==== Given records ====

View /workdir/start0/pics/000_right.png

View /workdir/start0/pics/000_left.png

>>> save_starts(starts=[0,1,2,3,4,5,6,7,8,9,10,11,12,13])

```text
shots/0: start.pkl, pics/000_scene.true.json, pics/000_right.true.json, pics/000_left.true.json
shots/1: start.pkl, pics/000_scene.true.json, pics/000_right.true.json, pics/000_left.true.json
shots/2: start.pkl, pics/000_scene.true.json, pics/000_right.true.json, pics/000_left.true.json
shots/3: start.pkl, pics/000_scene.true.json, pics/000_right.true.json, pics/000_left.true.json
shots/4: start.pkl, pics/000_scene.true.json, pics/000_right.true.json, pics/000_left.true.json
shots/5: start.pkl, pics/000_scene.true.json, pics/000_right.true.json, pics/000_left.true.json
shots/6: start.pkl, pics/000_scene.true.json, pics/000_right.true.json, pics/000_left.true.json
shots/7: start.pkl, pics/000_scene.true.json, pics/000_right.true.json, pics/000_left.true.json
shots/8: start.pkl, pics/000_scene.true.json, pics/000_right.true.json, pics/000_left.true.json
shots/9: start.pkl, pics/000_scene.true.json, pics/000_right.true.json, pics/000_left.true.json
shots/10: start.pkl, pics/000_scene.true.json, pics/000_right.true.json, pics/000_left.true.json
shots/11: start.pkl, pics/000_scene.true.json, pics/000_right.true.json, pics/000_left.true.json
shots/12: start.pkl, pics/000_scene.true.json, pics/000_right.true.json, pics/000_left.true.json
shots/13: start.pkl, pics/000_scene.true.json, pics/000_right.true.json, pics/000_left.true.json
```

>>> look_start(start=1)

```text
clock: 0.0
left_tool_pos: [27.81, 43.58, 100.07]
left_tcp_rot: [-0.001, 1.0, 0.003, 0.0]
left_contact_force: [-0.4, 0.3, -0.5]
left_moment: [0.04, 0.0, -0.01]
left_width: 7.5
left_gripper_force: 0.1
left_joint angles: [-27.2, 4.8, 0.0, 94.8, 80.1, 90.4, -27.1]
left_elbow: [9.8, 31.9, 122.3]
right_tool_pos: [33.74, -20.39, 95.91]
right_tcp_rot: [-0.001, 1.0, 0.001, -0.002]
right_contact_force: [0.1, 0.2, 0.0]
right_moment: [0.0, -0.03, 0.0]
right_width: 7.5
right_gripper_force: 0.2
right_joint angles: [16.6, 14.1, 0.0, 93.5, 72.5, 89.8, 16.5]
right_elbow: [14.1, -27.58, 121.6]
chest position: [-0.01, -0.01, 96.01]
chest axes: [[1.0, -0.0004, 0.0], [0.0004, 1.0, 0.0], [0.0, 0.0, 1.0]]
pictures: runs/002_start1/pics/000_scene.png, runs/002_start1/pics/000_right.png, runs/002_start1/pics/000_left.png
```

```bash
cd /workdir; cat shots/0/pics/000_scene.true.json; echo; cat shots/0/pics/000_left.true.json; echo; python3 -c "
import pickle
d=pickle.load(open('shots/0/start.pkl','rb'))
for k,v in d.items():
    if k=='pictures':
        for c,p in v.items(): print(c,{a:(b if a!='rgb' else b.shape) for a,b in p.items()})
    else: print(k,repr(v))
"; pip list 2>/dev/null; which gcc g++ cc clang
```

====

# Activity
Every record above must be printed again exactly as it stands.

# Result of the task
View /workdir/start0/pics/000_right.png

View /workdir/start0/pics/000_left.png

>>> save_starts(starts=[0,1,2,3,4,5,6,7,8,9,10,11,12,13])

```text
shots/0: start.pkl, pics/000_scene.true.json, pics/000_right.true.json, pics/000_left.true.json
shots/1: start.pkl, pics/000_scene.true.json, pics/000_right.true.json, pics/000_left.true.json
shots/2: start.pkl, pics/000_scene.true.json, pics/000_right.true.json, pics/000_left.true.json
shots/3: start.pkl, pics/000_scene.true.json, pics/000_right.true.json, pics/000_left.true.json
shots/4: start.pkl, pics/000_scene.true.json, pics/000_right.true.json, pics/000_left.true.json
shots/5: start.pkl, pics/000_scene.true.json, pics/000_right.true.json, pics/000_left.true.json
shots/6: start.pkl, pics/000_scene.true.json, pics/000_right.true.json, pics/000_left.true.json
shots/7: start.pkl, pics/000_scene.true.json, pics/000_right.true.json, pics/000_left.true.json
shots/8: start.pkl, pics/000_scene.true.json, pics/000_right.true.json, pics/000_left.true.json
shots/9: start.pkl, pics/000_scene.true.json, pics/000_right.true.json, pics/000_left.true.json
shots/10: start.pkl, pics/000_scene.true.json, pics/000_right.true.json, pics/000_left.true.json
shots/11: start.pkl, pics/000_scene.true.json, pics/000_right.true.json, pics/000_left.true.json
shots/12: start.pkl, pics/000_scene.true.json, pics/000_right.true.json, pics/000_left.true.json
shots/13: start.pkl, pics/000_scene.true.json, pics/000_right.true.json, pics/000_left.true.json
```

>>> look_start(start=1)

```text
clock: 0.0
left_tool_pos: [27.81, 43.58, 100.07]
left_tcp_rot: [-0.001, 1.0, 0.003, 0.0]
left_contact_force: [-0.4, 0.3, -0.5]
left_moment: [0.04, 0.0, -0.01]
left_width: 7.5
left_gripper_force: 0.1
left_joint angles: [-27.2, 4.8, 0.0, 94.8, 80.1, 90.4, -27.1]
left_elbow: [9.8, 31.9, 122.3]
right_tool_pos: [33.74, -20.39, 95.91]
right_tcp_rot: [-0.001, 1.0, 0.001, -0.002]
right_contact_force: [0.1, 0.2, 0.0]
right_moment: [0.0, -0.03, 0.0]
right_width: 7.5
right_gripper_force: 0.2
right_joint angles: [16.6, 14.1, 0.0, 93.5, 72.5, 89.8, 16.5]
right_elbow: [14.1, -27.58, 121.6]
chest position: [-0.01, -0.01, 96.01]
chest axes: [[1.0, -0.0004, 0.0], [0.0004, 1.0, 0.0], [0.0, 0.0, 1.0]]
pictures: runs/002_start1/pics/000_scene.png, runs/002_start1/pics/000_right.png, runs/002_start1/pics/000_left.png
```

```bash
cd /workdir; cat shots/0/pics/000_scene.true.json; echo; cat shots/0/pics/000_left.true.json; echo; python3 -c "
import pickle
d=pickle.load(open('shots/0/start.pkl','rb'))
for k,v in d.items():
    if k=='pictures':
        for c,p in v.items(): print(c,{a:(b if a!='rgb' else b.shape) for a,b in p.items()})
    else: print(k,repr(v))
"; pip list 2>/dev/null; which gcc g++ cc clang
```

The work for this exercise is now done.